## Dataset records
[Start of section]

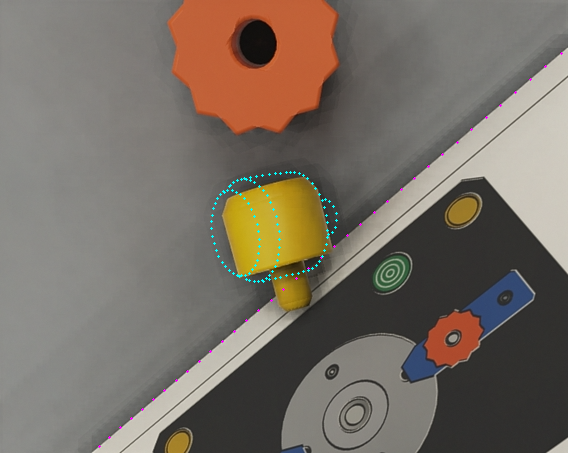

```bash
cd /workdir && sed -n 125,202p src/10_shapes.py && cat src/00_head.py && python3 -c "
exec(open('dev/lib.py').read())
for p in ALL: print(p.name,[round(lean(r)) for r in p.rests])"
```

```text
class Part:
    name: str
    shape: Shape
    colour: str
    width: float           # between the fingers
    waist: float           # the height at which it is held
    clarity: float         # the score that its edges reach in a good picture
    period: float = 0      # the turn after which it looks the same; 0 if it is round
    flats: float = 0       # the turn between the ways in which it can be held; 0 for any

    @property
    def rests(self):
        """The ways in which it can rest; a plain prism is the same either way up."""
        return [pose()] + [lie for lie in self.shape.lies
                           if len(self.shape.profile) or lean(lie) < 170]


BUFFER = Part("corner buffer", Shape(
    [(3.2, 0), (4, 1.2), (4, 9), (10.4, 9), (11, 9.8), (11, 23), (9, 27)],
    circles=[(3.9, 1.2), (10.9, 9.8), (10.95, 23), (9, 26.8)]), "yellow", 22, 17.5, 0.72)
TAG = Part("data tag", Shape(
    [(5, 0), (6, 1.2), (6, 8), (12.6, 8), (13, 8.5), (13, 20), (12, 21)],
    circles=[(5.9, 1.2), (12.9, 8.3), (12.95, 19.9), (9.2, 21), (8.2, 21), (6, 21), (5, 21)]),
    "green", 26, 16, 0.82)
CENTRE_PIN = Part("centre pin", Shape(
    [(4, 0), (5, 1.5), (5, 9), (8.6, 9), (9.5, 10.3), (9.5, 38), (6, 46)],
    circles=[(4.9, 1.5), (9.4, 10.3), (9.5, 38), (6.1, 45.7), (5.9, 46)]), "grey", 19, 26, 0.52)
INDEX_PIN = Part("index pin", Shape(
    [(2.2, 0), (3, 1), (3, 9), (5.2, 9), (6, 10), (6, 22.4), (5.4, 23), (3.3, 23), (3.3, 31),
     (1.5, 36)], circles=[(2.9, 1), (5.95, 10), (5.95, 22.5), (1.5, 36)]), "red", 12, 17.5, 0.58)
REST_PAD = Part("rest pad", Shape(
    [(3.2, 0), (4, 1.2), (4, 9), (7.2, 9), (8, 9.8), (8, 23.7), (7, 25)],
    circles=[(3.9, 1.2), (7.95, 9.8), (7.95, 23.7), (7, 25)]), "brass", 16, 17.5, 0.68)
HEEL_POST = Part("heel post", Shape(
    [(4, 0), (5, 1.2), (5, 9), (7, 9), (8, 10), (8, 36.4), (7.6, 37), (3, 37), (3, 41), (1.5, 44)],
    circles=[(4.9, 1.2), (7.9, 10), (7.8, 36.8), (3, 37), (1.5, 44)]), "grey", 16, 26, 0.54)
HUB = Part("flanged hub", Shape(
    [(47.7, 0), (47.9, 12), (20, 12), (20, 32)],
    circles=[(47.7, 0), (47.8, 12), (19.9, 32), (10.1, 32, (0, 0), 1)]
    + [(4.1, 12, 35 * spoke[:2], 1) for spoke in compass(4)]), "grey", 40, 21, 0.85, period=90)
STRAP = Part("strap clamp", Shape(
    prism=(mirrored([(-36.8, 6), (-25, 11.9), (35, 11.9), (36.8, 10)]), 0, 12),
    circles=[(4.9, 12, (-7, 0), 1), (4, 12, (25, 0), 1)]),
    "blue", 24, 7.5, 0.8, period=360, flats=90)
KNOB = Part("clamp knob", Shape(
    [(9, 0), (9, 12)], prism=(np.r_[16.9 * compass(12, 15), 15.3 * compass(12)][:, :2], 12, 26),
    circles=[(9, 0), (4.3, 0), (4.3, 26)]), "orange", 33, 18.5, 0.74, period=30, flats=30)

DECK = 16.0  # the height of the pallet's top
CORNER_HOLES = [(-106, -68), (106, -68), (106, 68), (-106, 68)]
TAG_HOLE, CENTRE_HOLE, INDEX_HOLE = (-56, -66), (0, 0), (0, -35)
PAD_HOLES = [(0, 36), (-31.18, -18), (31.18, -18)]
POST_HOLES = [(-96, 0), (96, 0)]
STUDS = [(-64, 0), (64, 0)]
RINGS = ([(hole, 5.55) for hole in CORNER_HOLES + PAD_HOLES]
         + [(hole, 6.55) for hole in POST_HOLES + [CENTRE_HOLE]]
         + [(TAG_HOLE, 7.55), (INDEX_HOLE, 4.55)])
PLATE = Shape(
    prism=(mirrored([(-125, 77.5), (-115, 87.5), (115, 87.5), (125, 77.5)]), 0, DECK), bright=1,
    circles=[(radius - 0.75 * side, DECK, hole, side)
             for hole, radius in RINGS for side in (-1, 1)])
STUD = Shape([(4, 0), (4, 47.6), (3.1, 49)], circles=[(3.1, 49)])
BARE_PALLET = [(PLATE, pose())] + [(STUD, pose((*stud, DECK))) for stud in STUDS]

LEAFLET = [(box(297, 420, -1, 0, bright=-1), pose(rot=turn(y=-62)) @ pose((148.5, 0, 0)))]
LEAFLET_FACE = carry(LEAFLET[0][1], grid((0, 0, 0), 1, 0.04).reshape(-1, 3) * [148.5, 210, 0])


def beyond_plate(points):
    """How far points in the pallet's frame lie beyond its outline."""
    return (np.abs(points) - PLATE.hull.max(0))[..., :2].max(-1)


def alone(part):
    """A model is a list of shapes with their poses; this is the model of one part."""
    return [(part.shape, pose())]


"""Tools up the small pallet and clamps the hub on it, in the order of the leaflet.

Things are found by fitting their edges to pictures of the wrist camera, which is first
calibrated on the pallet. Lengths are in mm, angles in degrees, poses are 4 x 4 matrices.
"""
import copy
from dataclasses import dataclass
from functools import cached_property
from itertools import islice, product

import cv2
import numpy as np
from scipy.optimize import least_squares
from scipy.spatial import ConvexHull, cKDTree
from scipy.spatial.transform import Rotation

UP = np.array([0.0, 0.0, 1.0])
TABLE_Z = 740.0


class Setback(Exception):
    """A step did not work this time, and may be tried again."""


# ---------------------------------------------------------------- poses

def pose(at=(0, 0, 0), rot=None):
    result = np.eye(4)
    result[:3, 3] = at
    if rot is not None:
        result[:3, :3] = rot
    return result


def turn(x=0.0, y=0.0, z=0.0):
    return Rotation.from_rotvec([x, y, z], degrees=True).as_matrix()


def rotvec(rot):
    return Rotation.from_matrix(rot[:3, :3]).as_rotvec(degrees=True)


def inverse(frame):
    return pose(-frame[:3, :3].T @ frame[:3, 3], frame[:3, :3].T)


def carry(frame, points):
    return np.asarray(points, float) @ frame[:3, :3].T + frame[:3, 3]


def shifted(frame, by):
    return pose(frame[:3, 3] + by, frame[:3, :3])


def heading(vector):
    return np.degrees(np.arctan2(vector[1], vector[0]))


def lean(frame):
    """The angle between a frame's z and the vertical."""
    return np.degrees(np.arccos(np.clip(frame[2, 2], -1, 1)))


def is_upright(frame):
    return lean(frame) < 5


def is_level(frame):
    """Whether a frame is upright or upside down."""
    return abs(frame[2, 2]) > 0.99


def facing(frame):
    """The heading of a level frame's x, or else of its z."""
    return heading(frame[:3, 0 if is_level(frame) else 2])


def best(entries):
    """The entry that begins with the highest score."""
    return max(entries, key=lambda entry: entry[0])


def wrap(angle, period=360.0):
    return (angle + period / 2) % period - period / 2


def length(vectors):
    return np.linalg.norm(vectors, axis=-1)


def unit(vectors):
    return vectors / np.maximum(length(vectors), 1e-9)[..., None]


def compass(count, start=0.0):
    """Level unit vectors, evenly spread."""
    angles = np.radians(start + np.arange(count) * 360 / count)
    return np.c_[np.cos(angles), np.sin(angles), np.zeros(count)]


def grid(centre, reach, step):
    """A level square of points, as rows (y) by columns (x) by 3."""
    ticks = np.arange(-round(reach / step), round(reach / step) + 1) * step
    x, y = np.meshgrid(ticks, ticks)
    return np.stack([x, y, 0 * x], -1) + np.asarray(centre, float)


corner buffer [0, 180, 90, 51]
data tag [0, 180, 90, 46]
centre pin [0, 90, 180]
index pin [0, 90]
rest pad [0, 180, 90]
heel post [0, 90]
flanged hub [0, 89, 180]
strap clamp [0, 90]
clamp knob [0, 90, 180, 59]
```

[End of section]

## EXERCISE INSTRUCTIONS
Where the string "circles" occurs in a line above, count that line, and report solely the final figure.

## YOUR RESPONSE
11